Baker Street

Guardrails

Configure AI guardrail middleware for tool call validation, approval workflows, and output sanitization.

Guardrails

The guardrail system is a composable middleware chain that intercepts every tool call before execution. Each guardrail performs a specific check and can approve, reject, or escalate the call.
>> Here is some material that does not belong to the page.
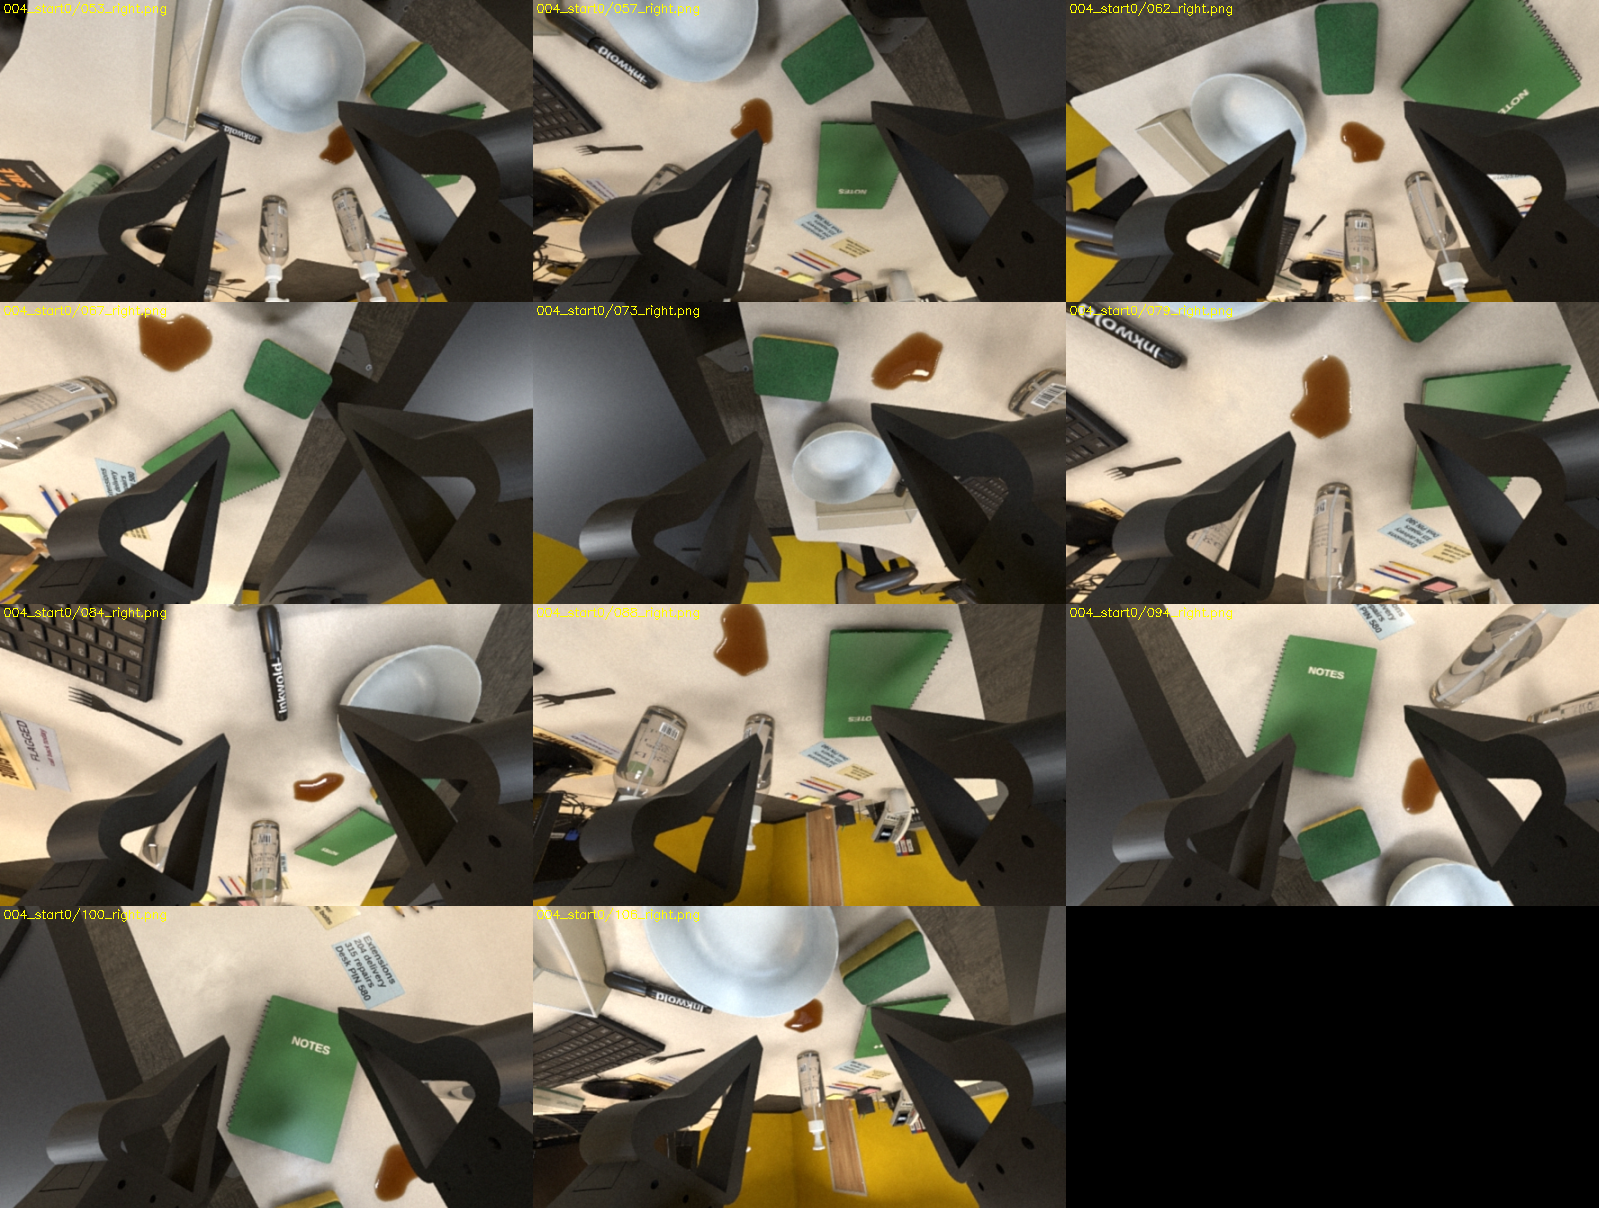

Guardrails run in sequence, and any single rejection stops execution.

Guardrail Chain

The default enterprise configuration includes these guardrails in order:

  1. Prompt Injection Detection -- scans tool inputs for known injection patterns
  2. Schema Validation -- validates tool call arguments against the tool's JSON Schema
  3. Destructive Operation Gate -- flags operations that modify infrastructure (delete, restart, scale)
  4. Human-in-the-Loop Approval -- routes flagged operations to a human for approval
  5. Output Sanitization -- scrubs secrets and PII from tool outputs before returning to the LLM

Configuration

Guardrails are configured via a YAML file mounted as a ConfigMap:

# k8s/config/guardrails.yaml
apiVersion: v1
kind: ConfigMap
metadata:
  name: guardrail-config
  namespace: baker-street
data:
  guardrails.yaml: |
    chain:
      - name: prompt-injection
        enabled: true
        config:
          sensitivity: high
          patterns:
            - "ignore previous instructions"
            - "you are now"
            - "system prompt override"

      - name: schema-validation
        enabled: true

      - name: destructive-gate
        enabled: true
        config:
          flagged_tools:
            - "command_execute"
            - "launch_task"
          flagged_patterns:
            - "delete"
            - "rm -rf"
            - "kubectl delete"
            - "DROP TABLE"
          action: require_approval

      - name: human-approval
        enabled: true
        config:
          timeout_seconds: 300
          notification_channel: "telegram"
          auto_deny_on_timeout: true

      - name: output-sanitization
        enabled: true
        config:
          patterns:
            - type: regex
              match: "sk-ant-[a-zA-Z0-9]{20,}"
              replace: "[REDACTED_API_KEY]"
            - type: regex
              match: "[a-zA-Z0-9._%+-]+@[a-zA-Z0-9.-]+\\.[a-zA-Z]{2,}"
              replace: "[REDACTED_EMAIL]"

Command Allowlisting

Workers enforce a strict allowlist for shell command execution. Only pre-approved binaries can run:

command_allowlist:
  - kubectl
  - helm
  - curl
  - jq
  - uptime
  - df
  - free
  - ps

Commands not on the allowlist are rejected before execution. Environment variables containing secrets (matching patterns like *_KEY, *_TOKEN, *_SECRET) are stripped from the shell environment.

Approval Workflow

When a guardrail flags an operation for human approval:

  1. The tool call is paused and written to a pending approvals queue
  2. A notification is sent to the configured channel (Telegram, Discord, or Web UI)
  3. The notification includes the tool name, arguments, and the conversation context
  4. The human approves or denies within the configured timeout
  5. On approval, the tool call proceeds. On denial or timeout, it is rejected with a message to Claude
[Approval Request]
Tool: command_execute
Command: kubectl delete pod worker-abc123 -n baker-street
Context: User asked to restart the worker pod
Timeout: 5 minutes

[Approve] [Deny]

Custom Guardrails

Implement the GuardrailHook interface from @bakerst/core to create custom guardrails:

import { GuardrailHook, ToolCall, GuardrailResult } from '@bakerst/core';

export class CostLimitGuardrail implements GuardrailHook {
  name = 'cost-limit';

  async check(call: ToolCall): Promise<GuardrailResult> {
    const dailyCost = await getDailyLLMCost();
    if (dailyCost > this.config.maxDailyCost) {
      return {
        action: 'reject',
        reason: `Daily LLM cost limit ($${this.config.maxDailyCost}) exceeded`,
      };
    }
    return { action: 'approve' };
  }
}

Register the guardrail in the chain configuration and redeploy the Brain.